But, ah, I am ever the optimist. Perhaps I should think about Mel Brook's line as the Governor in Blazing Saddles when he learns of the sacking of Rock Ridge and killing of the sheriff:

Gentlemen, we've got to do something. We've got to protect our phony-baloney jobs!

What are drilling safety rules like in the North Sea? Are these new rules stricter than those enforced by Norway and by the UK?

den - I was hoping someone with more specifics would answer you. But you're stuck with me. I've heard for years the N Sea regs were tougher...especially Norway. But I don't have any details to offer.

I was thinking about the North Sea today reading about 6' seas docking clean-up boats.

If there was an event like this in the NS, would there every be a day calm enough for skimming?

I lived on the beachfront of the NS and seldom ever remember seeing a calm day.
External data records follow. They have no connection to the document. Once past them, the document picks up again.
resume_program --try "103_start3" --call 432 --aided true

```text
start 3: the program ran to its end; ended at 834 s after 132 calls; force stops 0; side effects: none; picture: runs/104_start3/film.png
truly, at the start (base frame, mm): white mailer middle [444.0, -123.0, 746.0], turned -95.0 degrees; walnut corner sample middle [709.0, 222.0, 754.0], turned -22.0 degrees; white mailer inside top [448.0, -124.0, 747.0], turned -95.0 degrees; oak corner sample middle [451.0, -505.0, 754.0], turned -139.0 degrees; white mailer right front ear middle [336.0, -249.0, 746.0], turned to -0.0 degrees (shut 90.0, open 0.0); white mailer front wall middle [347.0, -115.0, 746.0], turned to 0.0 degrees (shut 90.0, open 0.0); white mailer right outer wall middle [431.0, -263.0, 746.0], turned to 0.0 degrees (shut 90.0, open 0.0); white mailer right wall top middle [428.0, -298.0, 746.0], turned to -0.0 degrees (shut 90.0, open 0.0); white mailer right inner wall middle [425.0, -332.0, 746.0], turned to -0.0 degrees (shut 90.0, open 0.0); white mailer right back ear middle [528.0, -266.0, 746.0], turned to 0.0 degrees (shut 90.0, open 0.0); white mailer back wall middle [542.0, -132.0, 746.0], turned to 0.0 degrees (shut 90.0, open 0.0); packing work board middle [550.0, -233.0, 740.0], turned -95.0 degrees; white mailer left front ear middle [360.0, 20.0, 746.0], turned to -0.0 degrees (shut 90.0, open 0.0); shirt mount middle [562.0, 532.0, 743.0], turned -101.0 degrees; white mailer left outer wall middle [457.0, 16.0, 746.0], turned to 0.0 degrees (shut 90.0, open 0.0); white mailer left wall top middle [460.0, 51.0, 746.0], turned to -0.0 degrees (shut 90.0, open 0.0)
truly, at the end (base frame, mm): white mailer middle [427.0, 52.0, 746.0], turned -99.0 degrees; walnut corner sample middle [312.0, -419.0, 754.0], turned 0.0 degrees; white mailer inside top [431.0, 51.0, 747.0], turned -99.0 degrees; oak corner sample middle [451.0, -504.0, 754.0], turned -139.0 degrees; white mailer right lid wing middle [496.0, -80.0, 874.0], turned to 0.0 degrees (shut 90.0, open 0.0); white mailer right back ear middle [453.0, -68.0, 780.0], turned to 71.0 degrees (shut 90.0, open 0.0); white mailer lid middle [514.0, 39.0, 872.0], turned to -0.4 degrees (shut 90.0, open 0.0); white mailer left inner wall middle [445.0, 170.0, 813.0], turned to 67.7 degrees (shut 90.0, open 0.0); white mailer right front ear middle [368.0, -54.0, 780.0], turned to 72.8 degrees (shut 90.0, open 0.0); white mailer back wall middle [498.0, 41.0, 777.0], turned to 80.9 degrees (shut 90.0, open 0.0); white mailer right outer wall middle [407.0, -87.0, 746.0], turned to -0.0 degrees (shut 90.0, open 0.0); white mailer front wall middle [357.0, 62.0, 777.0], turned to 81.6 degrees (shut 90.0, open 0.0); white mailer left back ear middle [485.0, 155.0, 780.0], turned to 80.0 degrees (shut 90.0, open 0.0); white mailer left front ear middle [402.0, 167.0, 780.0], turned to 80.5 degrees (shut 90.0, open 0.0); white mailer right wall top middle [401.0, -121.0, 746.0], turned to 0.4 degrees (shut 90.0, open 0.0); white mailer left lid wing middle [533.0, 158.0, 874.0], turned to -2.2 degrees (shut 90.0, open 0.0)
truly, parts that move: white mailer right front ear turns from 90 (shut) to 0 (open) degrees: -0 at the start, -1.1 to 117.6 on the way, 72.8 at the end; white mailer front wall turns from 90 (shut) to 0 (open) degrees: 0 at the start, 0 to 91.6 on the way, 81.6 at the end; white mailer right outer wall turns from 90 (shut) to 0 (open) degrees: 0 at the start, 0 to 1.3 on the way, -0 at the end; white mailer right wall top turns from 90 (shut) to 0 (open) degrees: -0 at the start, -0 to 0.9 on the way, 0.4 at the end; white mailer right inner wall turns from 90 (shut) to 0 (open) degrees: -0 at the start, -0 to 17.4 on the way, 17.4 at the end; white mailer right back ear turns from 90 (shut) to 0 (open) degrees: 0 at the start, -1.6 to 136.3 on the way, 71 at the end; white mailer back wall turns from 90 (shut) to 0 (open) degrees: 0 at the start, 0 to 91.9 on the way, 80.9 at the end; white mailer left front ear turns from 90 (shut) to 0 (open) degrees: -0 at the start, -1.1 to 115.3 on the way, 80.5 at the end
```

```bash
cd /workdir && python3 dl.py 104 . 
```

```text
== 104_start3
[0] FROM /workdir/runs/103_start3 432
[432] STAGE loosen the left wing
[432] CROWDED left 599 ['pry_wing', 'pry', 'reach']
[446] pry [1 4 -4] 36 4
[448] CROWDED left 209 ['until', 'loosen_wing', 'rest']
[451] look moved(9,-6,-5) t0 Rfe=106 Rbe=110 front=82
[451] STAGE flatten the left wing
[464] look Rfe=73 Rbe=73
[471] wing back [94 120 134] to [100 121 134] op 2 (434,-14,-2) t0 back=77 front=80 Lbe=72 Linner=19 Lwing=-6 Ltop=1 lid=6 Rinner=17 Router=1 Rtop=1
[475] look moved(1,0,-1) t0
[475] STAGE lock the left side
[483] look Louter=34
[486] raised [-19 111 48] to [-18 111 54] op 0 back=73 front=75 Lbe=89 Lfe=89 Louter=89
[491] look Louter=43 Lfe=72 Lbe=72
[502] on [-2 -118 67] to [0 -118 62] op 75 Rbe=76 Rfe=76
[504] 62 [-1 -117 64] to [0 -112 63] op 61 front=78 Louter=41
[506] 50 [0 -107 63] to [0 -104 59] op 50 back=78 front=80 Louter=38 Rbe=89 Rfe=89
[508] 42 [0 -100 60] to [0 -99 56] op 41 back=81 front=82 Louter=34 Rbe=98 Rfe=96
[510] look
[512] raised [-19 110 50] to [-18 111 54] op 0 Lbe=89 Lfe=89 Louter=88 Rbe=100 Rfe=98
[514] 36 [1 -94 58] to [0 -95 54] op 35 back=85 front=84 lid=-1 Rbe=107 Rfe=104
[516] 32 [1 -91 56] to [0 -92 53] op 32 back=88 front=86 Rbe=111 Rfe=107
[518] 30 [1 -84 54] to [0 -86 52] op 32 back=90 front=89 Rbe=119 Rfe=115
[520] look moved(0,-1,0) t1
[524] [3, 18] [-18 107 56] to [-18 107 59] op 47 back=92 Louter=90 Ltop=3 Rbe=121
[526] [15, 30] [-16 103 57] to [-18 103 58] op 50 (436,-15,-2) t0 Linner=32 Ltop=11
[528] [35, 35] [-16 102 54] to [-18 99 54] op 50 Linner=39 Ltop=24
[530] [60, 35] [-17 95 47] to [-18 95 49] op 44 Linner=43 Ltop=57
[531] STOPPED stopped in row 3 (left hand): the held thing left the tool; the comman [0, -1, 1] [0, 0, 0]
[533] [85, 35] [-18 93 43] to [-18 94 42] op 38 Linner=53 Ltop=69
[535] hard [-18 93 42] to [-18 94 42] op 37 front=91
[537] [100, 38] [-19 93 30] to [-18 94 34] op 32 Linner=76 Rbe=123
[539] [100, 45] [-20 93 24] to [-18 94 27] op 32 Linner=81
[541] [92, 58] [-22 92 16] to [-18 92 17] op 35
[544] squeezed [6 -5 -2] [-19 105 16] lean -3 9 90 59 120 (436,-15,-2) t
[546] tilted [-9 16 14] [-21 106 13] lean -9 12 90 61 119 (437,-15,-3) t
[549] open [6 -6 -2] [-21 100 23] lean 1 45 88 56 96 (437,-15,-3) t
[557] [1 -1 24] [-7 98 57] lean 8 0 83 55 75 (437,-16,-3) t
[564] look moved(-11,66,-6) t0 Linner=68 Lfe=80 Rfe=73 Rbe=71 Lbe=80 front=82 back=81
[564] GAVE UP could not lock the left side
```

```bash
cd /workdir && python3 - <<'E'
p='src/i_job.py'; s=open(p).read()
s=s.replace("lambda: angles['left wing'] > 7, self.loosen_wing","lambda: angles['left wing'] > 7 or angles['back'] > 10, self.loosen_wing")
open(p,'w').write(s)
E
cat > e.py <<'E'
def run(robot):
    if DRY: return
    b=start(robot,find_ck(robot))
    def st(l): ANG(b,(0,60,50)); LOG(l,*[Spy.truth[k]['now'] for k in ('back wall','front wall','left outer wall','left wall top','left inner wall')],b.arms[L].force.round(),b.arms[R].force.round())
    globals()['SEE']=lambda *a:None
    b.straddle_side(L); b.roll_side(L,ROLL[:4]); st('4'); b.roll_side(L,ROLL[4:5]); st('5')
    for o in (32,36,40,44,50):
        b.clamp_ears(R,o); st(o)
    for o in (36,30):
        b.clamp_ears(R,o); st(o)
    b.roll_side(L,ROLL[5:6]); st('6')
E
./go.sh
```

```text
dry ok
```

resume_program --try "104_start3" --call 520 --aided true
I think you're being a bit harsh! I've been out on the North Sea when it's been as smooth as glass for weeks on end. Admittedly I've also been out there in 8 meter (25') seas :)

Sometimes, high seas can work to your advantage in unexpected ways. See the following article on the Braer disaster from the amusingly named Shetlopedia.

http://shetlopedia.com/The_Braer_Disaster_%28Oil_Spill%29

When the oil tanker Braer foundered on Shetland in the winter of 1993, storms pretty much stopped dispersal attempts and a major disaster was expected. The storms however did a better job of dispersing the oil than we humans, and things turned out a lot better than they might have done.

Here's a picture of a workboat supplying a rig in a "smooth-as-glass" day in the North Sea.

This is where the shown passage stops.